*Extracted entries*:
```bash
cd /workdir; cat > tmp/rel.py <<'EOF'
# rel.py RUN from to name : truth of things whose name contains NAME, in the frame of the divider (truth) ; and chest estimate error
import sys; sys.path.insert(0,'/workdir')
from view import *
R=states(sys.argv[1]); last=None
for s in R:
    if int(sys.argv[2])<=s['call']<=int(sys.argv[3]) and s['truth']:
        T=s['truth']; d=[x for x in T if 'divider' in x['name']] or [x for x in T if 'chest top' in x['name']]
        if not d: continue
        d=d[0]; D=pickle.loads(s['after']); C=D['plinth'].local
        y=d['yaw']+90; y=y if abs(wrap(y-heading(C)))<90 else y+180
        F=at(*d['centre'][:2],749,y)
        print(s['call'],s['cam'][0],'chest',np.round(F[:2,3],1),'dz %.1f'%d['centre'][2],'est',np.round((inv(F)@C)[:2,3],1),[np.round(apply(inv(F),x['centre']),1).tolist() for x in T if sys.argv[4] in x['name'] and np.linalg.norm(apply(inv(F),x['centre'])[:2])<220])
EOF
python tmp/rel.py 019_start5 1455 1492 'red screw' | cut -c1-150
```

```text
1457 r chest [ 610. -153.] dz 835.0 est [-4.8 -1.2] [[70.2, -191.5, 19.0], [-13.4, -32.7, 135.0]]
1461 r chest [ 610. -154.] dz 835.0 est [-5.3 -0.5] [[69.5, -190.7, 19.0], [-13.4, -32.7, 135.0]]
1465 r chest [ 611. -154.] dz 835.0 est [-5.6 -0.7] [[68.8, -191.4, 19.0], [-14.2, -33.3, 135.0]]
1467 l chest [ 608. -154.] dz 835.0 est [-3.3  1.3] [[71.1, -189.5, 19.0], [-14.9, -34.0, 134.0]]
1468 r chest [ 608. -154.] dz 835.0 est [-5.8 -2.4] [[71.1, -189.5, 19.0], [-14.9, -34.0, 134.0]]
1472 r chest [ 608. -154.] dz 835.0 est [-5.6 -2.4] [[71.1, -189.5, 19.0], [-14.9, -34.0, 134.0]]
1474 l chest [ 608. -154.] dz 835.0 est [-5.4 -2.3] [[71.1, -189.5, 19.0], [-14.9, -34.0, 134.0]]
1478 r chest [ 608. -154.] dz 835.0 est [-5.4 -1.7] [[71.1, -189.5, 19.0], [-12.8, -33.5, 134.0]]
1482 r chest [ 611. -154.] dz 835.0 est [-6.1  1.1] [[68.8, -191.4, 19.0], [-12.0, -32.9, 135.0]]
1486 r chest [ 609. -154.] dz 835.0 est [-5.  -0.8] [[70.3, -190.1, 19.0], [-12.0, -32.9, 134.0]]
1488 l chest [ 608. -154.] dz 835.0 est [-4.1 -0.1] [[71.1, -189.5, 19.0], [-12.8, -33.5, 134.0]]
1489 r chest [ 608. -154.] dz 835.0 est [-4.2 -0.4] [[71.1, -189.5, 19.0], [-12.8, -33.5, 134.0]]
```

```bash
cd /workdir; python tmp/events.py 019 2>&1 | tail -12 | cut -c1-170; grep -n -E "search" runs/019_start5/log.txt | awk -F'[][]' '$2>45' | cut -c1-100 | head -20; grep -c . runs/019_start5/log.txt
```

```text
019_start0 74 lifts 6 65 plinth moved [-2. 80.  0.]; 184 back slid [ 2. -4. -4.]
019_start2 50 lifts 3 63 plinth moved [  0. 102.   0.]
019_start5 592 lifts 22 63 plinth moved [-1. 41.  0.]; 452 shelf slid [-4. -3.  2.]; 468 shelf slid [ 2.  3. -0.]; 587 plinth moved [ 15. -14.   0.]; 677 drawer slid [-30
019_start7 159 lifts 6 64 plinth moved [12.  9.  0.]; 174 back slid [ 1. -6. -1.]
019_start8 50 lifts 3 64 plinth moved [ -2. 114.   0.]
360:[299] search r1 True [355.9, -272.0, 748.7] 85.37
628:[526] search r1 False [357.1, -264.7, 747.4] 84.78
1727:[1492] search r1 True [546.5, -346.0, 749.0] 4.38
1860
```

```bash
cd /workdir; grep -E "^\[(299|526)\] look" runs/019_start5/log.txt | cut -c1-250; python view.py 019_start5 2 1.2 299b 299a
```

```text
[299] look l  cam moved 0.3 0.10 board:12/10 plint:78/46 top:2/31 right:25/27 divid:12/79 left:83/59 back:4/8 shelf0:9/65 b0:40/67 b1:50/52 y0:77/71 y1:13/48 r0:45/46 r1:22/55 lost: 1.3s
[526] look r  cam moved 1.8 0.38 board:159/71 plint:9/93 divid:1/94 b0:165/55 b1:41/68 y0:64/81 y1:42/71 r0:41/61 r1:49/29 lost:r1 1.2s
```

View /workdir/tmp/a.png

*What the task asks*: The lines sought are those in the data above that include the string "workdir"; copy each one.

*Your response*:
cd /workdir; cat > tmp/rel.py <<'EOF'
import sys; sys.path.insert(0,'/workdir')
cd /workdir; python tmp/events.py 019 2>&1 | tail -12 | cut -c1-170; grep -n -E "search" runs/019_start5/log.txt | awk -F'[][]' '$2>45' | cut -c1-100 | head -20; grep -c . runs/019_start5/log.txt
cd /workdir; grep -E "^\[(299|526)\] look" runs/019_start5/log.txt | cut -c1-250; python view.py 019_start5 2 1.2 299b 299a
View /workdir/tmp/a.png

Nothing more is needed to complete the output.